Hoy almorzaremos con El Duque

'...allí, donde ya habrían unas tres o cuatro mil fotos de grandes peloteros junto a las suyas con algunos de ellos, en lo que muchos cubanos ya conocían como El Templo del Béisbol'.

Holguín

A Demetrio Ruiz, que murió en Boston, huyendo de sus fotos de pelota, todavía hoy pegadas a la sala de su casa, en Miami.

 

Un comemierda. De eso tiene cara: de perfecto y gran comemierda, y en esas fotos aparece siempre a un lado, o al fondo, como un manchón que una mano sucia, misteriosa, invisible, hiciera al cuadrado de papel brillante donde su cara de Don Nadie aparece abrazado al viejito que es, días antes de morir, el Gran Hurtado; o sonriendo casi como dos soldados, marciales y en una postura que le sigue recordando la forzada que resultó aquella foto en el Latino junto a Braudilio Vinent mientras una Habana llena de orientales a grito puro, a euforia pura, a puras mala palabra limpia: ¡¡¡pinga, ganamos, habaneritos!!!, celebraba la victoria del equipo Santiago; o pareciendo un guiñapito delante de esa mole con pinta de guajiro que le ha pasado un brazo sobre el hombro, con la puerta del estadio Genaro Melero a la espalda, y sonríe, bonachón, compasivo quizás, mientras recordaba las veces en que botó la pelota de aquel campo, como sucedió esa noche, segundos después de que él preguntara a un amigo común: "¿Crees que Muñoz querrá tirarse una foto conmigo?".

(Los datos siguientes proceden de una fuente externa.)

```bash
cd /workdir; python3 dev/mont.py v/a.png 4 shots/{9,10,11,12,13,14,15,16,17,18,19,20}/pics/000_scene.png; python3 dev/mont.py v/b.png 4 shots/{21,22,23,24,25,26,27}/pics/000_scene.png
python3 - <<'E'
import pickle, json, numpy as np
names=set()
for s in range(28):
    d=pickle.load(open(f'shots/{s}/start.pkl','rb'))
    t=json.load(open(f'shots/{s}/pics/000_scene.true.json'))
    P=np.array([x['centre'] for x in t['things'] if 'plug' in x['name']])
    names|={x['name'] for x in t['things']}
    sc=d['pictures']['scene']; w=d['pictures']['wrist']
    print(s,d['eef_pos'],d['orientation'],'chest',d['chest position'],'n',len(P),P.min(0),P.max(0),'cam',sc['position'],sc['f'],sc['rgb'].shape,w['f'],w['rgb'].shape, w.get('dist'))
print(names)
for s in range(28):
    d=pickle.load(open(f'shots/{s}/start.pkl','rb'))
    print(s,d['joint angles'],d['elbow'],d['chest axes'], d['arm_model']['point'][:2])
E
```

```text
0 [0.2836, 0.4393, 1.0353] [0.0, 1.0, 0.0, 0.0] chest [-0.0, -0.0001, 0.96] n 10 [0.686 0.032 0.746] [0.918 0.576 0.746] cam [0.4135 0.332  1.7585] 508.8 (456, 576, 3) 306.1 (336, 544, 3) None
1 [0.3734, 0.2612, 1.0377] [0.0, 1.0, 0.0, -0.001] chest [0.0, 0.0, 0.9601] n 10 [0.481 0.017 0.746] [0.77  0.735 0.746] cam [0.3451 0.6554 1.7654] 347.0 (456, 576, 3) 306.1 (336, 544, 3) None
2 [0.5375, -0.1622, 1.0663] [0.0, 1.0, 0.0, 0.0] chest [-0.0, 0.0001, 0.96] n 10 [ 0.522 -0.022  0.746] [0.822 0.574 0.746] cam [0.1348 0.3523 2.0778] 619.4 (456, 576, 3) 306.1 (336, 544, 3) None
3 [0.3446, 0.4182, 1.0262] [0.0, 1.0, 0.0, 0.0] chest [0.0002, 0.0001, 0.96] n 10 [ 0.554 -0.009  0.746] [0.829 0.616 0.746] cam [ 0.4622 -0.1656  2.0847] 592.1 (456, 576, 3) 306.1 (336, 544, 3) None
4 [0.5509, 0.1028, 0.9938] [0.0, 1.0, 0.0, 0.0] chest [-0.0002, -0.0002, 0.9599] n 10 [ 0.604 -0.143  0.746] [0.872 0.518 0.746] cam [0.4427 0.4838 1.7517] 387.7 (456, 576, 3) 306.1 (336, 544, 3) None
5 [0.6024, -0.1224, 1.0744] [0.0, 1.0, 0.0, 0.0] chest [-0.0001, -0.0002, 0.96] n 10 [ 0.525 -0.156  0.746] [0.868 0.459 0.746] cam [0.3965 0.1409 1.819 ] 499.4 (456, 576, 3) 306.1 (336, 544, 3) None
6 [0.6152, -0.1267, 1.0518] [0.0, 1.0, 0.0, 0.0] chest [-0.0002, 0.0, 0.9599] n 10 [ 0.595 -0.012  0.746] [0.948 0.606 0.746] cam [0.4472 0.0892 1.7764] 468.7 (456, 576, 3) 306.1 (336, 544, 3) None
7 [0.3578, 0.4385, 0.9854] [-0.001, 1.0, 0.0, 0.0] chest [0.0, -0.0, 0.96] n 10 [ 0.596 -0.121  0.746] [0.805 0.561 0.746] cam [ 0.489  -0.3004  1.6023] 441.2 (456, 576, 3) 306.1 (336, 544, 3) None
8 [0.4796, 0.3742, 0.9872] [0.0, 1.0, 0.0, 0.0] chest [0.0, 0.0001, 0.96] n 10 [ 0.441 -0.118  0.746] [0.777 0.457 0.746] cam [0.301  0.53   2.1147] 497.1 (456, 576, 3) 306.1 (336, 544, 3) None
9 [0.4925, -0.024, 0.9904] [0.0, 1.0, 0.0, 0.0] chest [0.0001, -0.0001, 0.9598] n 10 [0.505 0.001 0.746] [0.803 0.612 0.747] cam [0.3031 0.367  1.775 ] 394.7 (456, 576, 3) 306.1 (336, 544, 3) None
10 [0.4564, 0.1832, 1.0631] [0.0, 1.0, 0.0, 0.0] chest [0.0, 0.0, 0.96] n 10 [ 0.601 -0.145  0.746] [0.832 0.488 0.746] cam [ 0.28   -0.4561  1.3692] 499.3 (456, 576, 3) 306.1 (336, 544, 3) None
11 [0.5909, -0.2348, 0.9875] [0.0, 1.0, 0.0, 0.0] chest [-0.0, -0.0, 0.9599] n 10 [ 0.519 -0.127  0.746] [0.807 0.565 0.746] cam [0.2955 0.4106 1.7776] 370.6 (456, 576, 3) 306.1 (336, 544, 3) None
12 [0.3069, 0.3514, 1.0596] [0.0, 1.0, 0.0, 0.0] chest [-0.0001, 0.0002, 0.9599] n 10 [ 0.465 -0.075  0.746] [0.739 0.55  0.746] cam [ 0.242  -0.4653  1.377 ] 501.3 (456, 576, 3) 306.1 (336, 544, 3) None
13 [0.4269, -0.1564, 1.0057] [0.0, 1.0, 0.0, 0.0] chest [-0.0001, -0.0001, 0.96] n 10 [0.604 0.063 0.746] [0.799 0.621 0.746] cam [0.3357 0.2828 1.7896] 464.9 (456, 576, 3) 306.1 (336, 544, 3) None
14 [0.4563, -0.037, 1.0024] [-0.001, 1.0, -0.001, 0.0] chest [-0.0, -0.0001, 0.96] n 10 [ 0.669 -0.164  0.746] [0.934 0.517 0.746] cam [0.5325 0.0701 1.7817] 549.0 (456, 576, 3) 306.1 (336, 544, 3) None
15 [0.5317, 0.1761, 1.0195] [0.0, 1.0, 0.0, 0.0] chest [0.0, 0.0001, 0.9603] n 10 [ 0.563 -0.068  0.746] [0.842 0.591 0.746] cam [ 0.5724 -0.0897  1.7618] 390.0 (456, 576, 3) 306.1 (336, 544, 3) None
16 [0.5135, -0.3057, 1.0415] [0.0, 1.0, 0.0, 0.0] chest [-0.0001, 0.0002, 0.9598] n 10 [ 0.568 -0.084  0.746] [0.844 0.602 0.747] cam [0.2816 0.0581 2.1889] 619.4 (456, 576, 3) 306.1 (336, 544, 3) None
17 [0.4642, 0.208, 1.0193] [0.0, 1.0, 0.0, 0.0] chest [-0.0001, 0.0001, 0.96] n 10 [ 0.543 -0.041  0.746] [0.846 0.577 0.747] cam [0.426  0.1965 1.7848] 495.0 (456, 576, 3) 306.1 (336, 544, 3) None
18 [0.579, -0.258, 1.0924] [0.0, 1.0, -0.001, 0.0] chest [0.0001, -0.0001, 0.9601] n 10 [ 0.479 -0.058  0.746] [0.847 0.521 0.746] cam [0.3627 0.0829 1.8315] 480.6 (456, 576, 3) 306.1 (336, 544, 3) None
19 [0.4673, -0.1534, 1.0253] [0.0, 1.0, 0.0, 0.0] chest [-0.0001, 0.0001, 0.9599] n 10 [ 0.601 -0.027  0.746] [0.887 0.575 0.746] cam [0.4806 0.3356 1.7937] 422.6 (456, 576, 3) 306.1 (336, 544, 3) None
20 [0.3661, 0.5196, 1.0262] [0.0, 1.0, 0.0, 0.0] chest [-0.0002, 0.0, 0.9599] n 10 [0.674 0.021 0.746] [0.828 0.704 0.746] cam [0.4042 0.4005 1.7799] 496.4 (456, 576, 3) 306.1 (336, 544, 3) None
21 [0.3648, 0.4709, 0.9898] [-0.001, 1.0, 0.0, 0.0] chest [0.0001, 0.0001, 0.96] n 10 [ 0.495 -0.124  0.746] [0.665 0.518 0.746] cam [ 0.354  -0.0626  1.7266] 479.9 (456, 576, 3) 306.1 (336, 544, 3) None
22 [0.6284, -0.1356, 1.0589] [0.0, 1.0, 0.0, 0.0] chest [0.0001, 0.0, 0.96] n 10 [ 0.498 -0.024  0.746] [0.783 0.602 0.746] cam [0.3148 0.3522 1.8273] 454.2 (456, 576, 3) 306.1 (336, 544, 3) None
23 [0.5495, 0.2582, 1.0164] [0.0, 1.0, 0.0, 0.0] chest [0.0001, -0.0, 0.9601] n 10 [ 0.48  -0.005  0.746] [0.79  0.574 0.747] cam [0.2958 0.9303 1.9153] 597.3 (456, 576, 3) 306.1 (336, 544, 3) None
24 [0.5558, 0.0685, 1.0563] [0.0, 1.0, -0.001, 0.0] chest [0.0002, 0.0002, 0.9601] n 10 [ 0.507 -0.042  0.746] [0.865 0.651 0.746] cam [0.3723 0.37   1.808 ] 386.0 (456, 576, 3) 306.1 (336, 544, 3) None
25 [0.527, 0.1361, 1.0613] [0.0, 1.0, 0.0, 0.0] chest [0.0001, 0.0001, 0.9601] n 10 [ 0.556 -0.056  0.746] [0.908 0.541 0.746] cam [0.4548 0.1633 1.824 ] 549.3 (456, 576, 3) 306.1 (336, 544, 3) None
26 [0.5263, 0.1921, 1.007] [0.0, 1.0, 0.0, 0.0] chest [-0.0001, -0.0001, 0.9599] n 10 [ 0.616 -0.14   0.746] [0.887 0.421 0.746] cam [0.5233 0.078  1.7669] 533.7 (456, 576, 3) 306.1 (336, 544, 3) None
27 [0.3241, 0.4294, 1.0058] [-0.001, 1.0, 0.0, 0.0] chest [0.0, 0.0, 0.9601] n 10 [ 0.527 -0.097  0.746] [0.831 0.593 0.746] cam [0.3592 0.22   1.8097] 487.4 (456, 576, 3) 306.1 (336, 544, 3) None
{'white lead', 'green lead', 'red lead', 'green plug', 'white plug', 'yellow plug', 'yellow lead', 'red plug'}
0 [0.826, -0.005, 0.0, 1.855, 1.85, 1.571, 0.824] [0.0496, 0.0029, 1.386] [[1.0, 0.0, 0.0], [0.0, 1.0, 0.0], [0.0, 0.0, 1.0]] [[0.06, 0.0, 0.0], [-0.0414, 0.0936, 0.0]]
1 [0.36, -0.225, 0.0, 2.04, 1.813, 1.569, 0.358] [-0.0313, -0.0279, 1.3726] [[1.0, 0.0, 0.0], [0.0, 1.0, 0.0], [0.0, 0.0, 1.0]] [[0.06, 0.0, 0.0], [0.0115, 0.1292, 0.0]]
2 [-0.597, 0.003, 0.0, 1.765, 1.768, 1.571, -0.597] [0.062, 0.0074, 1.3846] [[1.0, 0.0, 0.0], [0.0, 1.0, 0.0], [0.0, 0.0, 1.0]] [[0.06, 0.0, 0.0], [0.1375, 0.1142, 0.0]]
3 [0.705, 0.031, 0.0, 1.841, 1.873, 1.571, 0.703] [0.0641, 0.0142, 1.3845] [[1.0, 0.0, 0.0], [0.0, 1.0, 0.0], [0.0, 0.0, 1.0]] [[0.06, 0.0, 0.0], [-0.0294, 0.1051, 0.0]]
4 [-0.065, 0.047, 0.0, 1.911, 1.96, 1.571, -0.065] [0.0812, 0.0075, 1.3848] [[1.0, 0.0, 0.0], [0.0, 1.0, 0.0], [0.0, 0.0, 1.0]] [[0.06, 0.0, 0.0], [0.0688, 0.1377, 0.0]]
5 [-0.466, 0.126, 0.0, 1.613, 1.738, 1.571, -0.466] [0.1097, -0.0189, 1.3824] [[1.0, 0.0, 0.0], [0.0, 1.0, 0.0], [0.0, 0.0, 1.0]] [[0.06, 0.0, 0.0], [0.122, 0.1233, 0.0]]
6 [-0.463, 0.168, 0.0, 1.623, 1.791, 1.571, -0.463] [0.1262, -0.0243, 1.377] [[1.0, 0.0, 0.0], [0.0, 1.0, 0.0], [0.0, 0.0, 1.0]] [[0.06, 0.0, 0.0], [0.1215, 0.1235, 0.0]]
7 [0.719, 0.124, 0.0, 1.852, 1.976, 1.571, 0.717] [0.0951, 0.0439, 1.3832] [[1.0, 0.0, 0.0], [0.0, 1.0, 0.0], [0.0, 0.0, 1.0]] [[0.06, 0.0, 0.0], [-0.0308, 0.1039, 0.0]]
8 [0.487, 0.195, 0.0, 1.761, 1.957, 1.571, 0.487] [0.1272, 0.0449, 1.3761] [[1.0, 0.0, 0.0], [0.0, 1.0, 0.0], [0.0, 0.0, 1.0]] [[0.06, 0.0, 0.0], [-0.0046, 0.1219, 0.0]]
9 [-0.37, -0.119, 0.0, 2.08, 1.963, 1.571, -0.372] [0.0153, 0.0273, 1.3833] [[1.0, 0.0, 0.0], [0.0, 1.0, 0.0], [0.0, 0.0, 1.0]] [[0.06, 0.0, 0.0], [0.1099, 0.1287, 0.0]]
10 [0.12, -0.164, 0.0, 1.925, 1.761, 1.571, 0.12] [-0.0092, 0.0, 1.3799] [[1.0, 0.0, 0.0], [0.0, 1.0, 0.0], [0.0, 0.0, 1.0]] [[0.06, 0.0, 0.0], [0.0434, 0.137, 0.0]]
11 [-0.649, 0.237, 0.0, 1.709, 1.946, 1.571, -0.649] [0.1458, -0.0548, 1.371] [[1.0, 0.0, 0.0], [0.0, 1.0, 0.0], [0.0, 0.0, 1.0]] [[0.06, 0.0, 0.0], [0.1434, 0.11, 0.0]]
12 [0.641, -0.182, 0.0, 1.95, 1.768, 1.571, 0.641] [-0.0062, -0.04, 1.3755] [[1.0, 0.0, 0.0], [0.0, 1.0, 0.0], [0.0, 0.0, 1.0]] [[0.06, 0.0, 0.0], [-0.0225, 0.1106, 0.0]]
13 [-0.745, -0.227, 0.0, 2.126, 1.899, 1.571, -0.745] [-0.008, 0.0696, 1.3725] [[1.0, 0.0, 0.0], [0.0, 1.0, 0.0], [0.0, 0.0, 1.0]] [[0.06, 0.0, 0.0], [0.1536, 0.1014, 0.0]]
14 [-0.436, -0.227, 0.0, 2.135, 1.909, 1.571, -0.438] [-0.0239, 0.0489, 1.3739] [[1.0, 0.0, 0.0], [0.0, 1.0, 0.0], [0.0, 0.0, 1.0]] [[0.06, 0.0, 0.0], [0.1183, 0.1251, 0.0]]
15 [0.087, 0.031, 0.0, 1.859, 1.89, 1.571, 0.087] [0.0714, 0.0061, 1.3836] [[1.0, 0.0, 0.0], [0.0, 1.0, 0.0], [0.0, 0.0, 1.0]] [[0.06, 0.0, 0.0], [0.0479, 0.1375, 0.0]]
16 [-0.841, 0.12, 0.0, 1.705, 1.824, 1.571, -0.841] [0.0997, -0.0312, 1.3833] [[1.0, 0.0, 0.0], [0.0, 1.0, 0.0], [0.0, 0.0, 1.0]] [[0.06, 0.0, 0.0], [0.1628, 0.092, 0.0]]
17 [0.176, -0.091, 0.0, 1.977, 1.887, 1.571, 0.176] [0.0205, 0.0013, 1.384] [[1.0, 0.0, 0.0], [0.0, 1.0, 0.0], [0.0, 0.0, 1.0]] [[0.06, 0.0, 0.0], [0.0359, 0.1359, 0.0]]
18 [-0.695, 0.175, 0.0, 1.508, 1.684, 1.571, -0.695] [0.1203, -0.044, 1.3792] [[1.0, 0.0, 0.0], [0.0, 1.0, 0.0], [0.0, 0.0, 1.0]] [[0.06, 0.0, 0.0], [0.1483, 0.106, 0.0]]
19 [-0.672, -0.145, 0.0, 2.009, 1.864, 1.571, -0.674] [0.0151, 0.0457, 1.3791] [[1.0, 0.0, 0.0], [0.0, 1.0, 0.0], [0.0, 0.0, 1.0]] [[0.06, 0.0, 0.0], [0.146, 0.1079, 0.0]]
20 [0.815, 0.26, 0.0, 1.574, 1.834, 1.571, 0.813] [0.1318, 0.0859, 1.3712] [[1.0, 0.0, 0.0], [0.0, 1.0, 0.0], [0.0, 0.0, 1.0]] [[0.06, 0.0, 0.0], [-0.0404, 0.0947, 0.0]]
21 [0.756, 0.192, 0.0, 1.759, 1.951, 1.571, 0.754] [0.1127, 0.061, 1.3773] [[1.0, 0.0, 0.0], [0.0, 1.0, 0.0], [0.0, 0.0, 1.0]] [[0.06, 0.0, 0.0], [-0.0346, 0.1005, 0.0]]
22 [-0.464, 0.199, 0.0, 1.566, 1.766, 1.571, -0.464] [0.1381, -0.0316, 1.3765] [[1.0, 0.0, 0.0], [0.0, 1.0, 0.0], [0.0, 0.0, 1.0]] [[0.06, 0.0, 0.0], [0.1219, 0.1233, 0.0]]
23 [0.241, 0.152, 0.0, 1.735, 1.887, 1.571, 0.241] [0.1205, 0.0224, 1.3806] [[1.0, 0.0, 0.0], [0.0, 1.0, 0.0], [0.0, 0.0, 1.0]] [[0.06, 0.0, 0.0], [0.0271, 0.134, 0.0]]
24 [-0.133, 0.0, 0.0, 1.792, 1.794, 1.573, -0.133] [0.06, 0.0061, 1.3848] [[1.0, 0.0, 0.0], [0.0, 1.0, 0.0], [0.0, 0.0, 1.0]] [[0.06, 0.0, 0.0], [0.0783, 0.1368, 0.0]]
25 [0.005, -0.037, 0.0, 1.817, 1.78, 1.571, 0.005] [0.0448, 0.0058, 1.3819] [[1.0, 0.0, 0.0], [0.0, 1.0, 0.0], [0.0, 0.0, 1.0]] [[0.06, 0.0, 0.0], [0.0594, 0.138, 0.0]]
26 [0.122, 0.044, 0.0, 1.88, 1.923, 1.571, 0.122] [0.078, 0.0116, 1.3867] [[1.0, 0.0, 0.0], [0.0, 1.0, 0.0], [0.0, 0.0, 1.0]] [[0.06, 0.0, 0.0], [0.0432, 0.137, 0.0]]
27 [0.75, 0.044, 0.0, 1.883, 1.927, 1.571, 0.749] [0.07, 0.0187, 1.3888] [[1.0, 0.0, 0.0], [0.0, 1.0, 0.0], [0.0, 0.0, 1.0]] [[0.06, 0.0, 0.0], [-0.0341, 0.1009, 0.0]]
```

En todas esa fotos es un muchacho con cara de comemierda, piensa, y "ahora eres un verraco viejo comemierda", se dice, con cierta rabia, como para ratificar esa extraña sensación de pequeñez, de insignificancia que siempre se le mete bajo su pellejo duro y ya arrugado cuando se ha sentado en esa pieza de su casa a mirar las fotos que adornan las paredes, pegadas allí, año tras año. Lo hace muy poco, Siente miedo. Un escalofrío que lo va vaciando lentamente, mientras su vista guía al cerebro de una foto a otra rememorando siempre su papel de fan idiota que vive de las glorias ajenas.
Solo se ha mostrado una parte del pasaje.